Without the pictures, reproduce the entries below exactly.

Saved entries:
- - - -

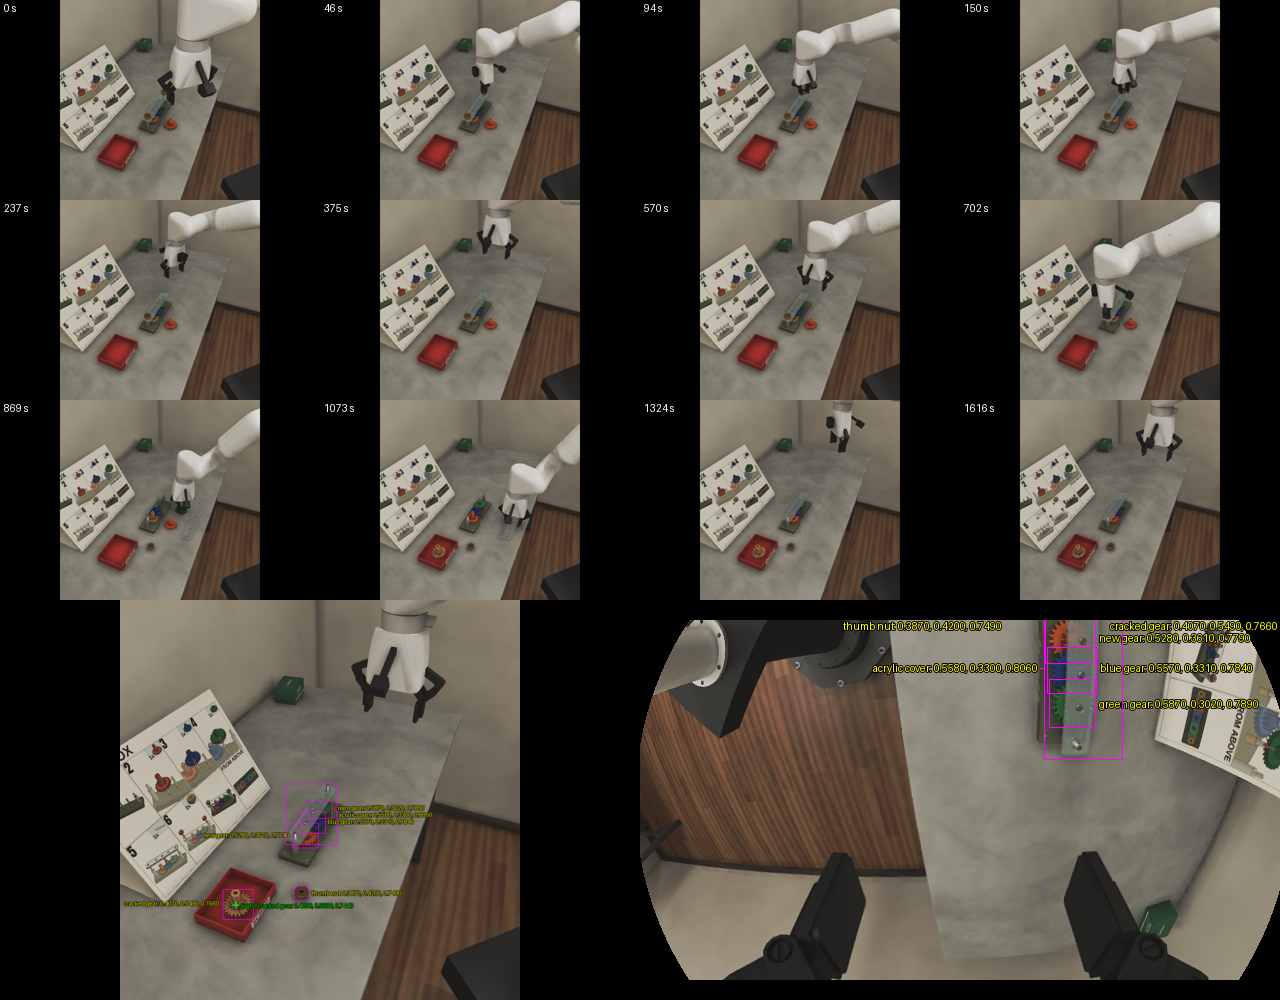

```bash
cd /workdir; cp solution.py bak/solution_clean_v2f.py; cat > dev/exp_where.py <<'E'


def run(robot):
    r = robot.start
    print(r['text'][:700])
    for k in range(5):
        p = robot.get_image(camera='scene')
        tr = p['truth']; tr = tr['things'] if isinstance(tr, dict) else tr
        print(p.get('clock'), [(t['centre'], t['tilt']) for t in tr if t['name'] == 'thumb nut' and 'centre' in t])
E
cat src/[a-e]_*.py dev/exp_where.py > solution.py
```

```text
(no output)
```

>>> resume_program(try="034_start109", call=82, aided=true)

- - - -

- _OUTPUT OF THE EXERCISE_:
```bash
cd /workdir; cp solution.py bak/solution_clean_v2f.py; cat > dev/exp_where.py <<'E'


def run(robot):
    r = robot.start
    print(r['text'][:700])
    for k in range(5):
        p = robot.get_image(camera='scene')
        tr = p['truth']; tr = tr['things'] if isinstance(tr, dict) else tr
        print(p.get('clock'), [(t['centre'], t['tilt']) for t in tr if t['name'] == 'thumb nut' and 'centre' in t])
E
cat src/[a-e]_*.py dev/exp_where.py > solution.py
```

```text
(no output)
```

>>> resume_program(try="034_start109", call=82, aided=true)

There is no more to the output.